Manuel Carta, 39, works as a paramedic instructor at one of the most important agencies in Northern Ireland. A new hero for the “Algero in the World” column
ALGHERO – The protagonist of this week’s Alghero in the world column is Manuel Carta, 39, who lives in Belfast, the capital of Northern Ireland. Before settling in this thriving city in northern Europe, Manuel traveled a lot and stayed in London for a while, from the first ?? Act as the “Guinness” quality controller for health and social workers. However, as many people from Alghero have already told us, he too was forced to leave the country because he could not find his place in the world in Alghero and Sardinia. Sometimes you need courage to go, sometimes you change and change your destination in search of new adventures, or are you looking for happiness and that place ?? Home ??. Our protagonists find their home, each in a different direction, because you are at home not when you are at a particular point in the world, but when you feel a certain way. Today Manuel has raised his family far away from his homeland and is also a paramedic instructor working for one of the leading agencies in Northern Ireland in the treatment of patients with neurological disorders.
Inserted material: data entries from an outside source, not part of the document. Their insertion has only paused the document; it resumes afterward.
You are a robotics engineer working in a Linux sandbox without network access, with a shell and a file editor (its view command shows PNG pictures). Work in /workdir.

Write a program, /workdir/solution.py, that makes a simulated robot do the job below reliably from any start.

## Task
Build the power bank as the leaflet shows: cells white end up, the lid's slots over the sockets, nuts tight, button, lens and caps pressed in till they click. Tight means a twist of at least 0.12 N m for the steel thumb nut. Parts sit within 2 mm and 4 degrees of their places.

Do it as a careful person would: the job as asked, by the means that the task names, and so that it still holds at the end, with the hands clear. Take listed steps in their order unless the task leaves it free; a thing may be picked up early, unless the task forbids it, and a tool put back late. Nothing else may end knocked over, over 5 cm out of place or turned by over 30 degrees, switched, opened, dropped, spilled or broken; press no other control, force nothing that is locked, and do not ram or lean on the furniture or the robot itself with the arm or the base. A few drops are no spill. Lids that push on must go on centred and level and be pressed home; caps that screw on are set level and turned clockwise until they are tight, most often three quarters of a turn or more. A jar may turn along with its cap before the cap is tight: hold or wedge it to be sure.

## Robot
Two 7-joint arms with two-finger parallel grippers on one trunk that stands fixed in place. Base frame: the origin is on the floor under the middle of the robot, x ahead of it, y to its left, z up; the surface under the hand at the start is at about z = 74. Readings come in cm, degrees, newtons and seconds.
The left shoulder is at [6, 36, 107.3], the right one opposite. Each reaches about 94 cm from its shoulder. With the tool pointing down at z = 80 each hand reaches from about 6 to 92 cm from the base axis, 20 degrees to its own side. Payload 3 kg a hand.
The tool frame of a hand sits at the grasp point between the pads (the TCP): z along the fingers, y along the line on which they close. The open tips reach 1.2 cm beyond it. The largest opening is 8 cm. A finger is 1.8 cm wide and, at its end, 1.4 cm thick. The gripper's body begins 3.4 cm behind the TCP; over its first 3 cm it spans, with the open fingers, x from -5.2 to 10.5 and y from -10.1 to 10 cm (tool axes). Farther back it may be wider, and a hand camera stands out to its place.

A new hero for the column Algero newspaper: “Algero in the World” with the stories of many immigrants who sought work, learned a new language, forgot love and found another love. The column was edited by Giuliana Portas and Sarah Alivezi, who tell a different life and a different city every Sunday. It is encouraging to know that everyone has their own path and destination. It is exciting to experience their connection with Alghero through a place or memory.
How old were you from Alghero?
Was Belfast your first destination?
I used to work for a big security company and traveled around the world, even in London for about a year and a half. But since 2018, Belfast has been my only destination.
The best day of your expatriate life?
My family and I bought cars and caravans and went on vacation around Ireland with our dogs.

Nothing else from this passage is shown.